In this sense, our work demonstrates the feasibility of a generic framework for game presenters with adaptive social comments. The emphasis on the architectural split between the game input linkage, core character intelligence, and the user interface allows for the framework applicability to different kinds of games. The presented framework also enables researchers to experiment with alternative presenter behaviors, and adopting more advanced character visualization since modifications in the Presenter Intelligence component does not affect Game Linkage and user interface. Additionally, the evaluation process has concluded that the game presenter improves the overall game experience and amplifies the social interaction within multiplayer game sessions. The combination of humor together with social comments relying on personalization through player profiles and gaming history played a key role in this context. Another important element improving game experience is how comments are delivered, involving several multimedia resources such as text, images, video, animations, sound effects, music, and facial expressions. The latter is used to convey presenter emotions to players and improve the overall social interaction. In this work, we did not focus on computing the actual emotions of players, something strongly related to the affective computing field and usually deploying computer vision. We followed an alternative path of making an artificial presenter dynamically building emotions for players based on their profiles and the way they act and perform in the game. The adoption of affective computing features on top of the current implementation may further enrich the personality of our presenter; however, such extra effort was beyond the scope of the discussed work.

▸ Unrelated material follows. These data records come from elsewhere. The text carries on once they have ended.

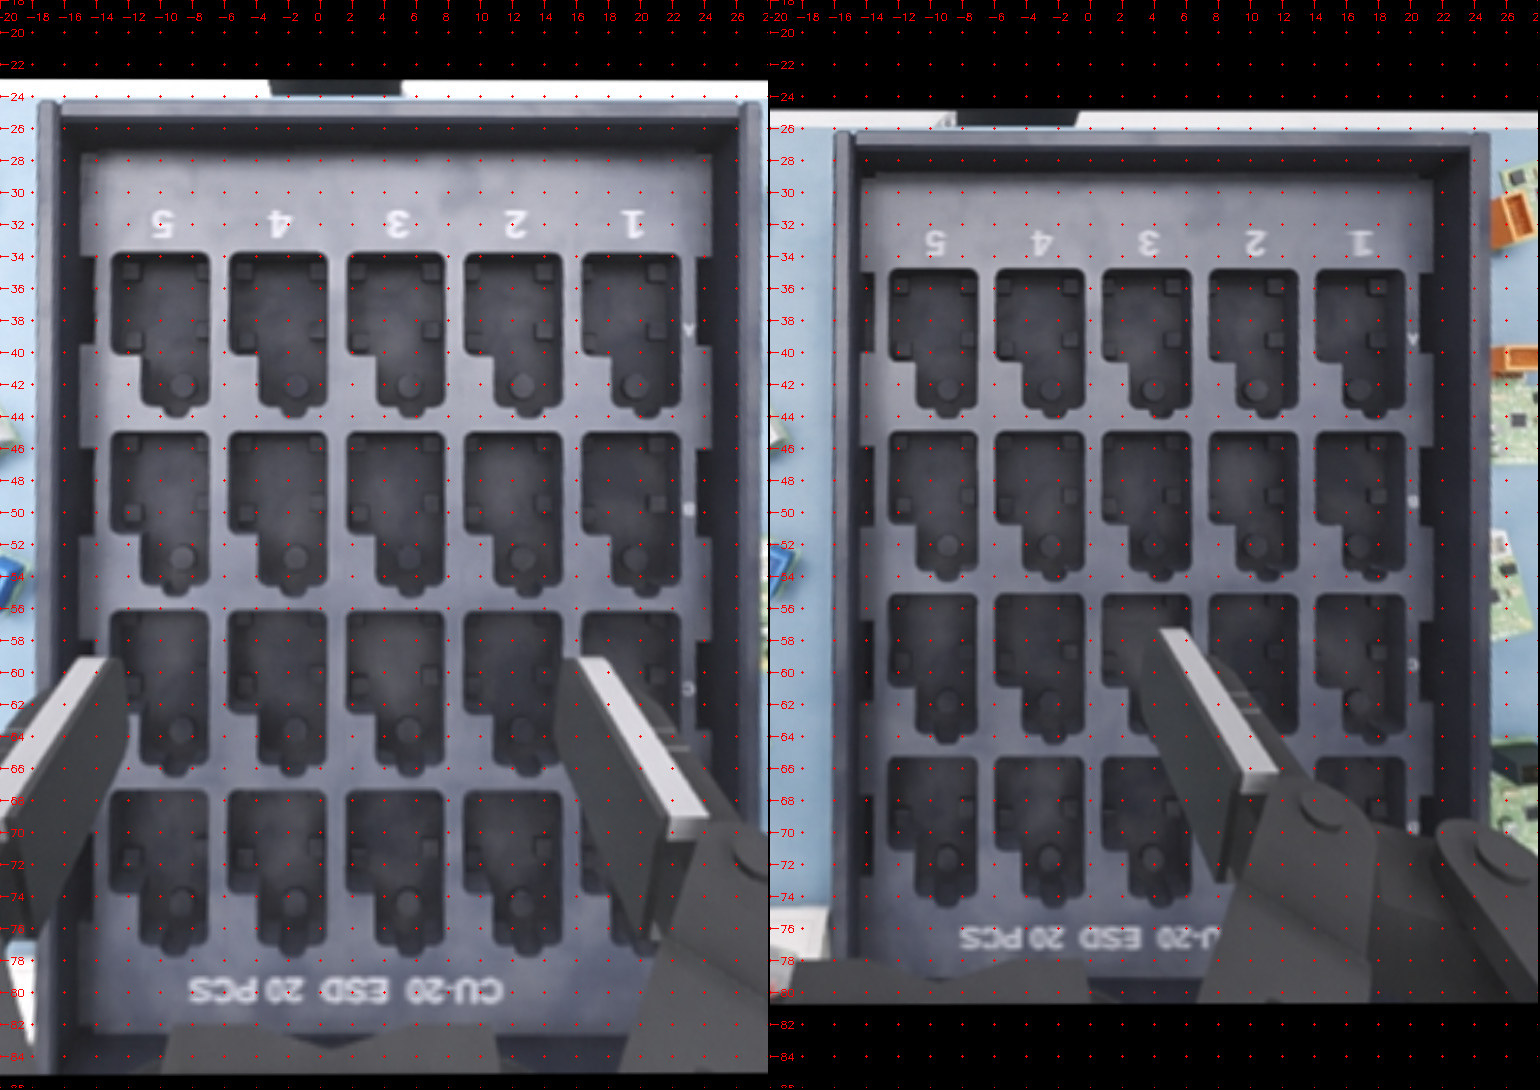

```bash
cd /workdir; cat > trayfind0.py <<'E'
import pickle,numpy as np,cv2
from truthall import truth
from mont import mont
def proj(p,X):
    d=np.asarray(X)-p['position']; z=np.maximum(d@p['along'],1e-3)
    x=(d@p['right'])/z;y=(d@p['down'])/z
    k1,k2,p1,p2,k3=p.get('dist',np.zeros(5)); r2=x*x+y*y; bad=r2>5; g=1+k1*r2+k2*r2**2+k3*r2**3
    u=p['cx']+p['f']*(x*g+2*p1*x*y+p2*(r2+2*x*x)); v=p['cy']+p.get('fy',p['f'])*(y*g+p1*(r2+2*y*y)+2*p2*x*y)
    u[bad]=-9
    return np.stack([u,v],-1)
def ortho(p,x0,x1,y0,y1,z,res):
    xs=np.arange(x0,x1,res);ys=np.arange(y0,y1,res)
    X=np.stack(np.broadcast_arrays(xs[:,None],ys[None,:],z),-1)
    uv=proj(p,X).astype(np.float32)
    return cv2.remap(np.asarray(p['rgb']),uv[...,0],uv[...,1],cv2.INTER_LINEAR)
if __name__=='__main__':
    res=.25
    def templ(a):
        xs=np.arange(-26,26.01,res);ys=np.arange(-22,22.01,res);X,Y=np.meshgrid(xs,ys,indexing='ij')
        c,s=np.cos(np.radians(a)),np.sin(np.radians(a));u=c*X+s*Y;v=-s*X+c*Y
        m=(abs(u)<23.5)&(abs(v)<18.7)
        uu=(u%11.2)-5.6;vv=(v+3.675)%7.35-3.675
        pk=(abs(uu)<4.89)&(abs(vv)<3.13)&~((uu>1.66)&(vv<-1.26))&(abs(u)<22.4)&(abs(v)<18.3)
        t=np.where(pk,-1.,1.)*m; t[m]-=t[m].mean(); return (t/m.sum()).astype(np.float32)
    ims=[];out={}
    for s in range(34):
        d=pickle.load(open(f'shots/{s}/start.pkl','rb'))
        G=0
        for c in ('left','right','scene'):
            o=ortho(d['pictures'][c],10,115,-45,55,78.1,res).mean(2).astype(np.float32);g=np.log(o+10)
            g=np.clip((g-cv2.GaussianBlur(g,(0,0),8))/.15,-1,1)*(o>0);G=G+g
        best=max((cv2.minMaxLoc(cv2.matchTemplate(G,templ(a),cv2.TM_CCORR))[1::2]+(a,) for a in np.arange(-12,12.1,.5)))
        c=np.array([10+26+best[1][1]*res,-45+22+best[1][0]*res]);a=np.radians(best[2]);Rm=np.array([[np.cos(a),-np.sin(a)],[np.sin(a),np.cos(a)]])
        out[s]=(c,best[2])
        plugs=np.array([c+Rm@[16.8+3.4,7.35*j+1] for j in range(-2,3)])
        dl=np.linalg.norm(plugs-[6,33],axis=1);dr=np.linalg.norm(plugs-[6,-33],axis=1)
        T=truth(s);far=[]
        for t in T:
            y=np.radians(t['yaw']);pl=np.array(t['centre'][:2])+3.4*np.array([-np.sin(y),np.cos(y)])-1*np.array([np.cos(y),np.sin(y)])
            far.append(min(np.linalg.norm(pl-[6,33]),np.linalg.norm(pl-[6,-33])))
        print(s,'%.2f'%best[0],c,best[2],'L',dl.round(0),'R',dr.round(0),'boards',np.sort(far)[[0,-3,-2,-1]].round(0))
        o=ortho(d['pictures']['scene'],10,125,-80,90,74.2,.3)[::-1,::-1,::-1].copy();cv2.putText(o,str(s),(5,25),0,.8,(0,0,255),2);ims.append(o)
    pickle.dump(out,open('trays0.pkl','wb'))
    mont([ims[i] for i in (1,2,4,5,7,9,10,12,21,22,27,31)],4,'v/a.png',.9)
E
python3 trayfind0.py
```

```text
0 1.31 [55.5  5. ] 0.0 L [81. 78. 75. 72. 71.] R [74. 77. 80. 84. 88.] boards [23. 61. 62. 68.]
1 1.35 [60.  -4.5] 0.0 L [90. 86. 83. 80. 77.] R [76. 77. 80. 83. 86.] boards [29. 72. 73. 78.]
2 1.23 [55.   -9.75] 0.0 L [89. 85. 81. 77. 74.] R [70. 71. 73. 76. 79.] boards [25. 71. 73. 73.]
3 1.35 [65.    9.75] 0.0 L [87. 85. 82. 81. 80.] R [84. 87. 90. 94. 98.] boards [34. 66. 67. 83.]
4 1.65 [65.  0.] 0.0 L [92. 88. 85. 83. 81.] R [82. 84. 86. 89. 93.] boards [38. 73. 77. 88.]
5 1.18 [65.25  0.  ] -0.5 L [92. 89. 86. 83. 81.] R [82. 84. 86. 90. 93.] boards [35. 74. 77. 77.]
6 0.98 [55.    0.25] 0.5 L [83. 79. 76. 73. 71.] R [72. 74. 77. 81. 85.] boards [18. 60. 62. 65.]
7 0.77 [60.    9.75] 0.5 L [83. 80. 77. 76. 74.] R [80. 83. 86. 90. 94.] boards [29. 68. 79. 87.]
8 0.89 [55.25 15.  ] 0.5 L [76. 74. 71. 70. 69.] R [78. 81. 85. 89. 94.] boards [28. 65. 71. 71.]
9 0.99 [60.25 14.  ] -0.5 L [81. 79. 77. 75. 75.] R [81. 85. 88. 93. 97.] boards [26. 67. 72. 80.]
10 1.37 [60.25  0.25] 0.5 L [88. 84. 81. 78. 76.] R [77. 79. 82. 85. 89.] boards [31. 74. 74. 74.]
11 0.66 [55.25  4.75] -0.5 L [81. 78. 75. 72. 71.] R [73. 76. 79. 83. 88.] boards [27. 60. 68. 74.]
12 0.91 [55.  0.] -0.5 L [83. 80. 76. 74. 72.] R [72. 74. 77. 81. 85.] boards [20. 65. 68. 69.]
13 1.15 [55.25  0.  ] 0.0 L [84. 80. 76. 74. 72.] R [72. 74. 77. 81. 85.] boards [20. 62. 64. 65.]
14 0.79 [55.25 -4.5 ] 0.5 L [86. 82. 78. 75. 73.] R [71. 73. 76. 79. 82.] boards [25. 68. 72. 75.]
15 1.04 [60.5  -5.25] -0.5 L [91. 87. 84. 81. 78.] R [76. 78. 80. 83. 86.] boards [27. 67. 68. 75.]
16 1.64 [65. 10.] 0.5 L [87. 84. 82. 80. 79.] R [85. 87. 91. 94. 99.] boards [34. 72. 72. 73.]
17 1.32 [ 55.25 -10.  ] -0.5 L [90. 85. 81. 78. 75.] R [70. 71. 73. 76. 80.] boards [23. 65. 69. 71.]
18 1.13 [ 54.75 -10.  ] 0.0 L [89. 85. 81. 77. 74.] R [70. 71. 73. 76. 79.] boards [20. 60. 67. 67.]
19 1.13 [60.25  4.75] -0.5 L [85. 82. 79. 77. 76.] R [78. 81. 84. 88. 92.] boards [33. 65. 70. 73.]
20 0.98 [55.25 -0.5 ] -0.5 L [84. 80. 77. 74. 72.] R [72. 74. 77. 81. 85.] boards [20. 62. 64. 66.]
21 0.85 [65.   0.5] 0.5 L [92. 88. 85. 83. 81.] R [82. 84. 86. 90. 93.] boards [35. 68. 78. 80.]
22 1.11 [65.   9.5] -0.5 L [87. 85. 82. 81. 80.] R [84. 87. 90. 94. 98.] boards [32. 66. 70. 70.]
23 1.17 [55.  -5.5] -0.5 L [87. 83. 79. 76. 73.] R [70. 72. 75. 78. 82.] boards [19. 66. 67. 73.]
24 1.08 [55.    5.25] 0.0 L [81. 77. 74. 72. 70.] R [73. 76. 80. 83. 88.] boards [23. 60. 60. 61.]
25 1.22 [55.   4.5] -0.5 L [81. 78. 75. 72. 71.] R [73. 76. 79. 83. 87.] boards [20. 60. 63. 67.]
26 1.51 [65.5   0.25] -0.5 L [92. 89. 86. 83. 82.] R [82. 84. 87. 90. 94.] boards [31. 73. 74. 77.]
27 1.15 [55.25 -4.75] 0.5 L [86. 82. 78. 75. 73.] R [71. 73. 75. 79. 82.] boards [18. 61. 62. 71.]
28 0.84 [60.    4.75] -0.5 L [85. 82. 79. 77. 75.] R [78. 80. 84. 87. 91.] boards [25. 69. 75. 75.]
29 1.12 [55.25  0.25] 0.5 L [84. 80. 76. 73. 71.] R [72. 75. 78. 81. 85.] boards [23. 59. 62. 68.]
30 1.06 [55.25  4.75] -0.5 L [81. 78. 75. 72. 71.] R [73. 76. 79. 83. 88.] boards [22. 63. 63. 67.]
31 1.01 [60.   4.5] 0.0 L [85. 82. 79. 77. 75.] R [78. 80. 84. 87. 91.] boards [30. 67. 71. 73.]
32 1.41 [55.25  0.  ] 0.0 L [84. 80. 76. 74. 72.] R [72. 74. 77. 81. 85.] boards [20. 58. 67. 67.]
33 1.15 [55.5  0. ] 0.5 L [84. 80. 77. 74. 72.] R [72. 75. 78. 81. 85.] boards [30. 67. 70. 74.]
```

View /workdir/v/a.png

We believe that our framework can be a guide for game developers towards creating presenter characters for their games, encompassing emotions and adaptive social feedback. Moreover, we hope to inspire researchers to experiment with alternative presenter behaviors and appearances in several kinds of games.

Disclosure

This paper has not been published elsewhere (except in the form of an abstract or as part of a published lecture, review, or thesis) and is not currently under consideration by another journal published by Hindawi or any other publisher.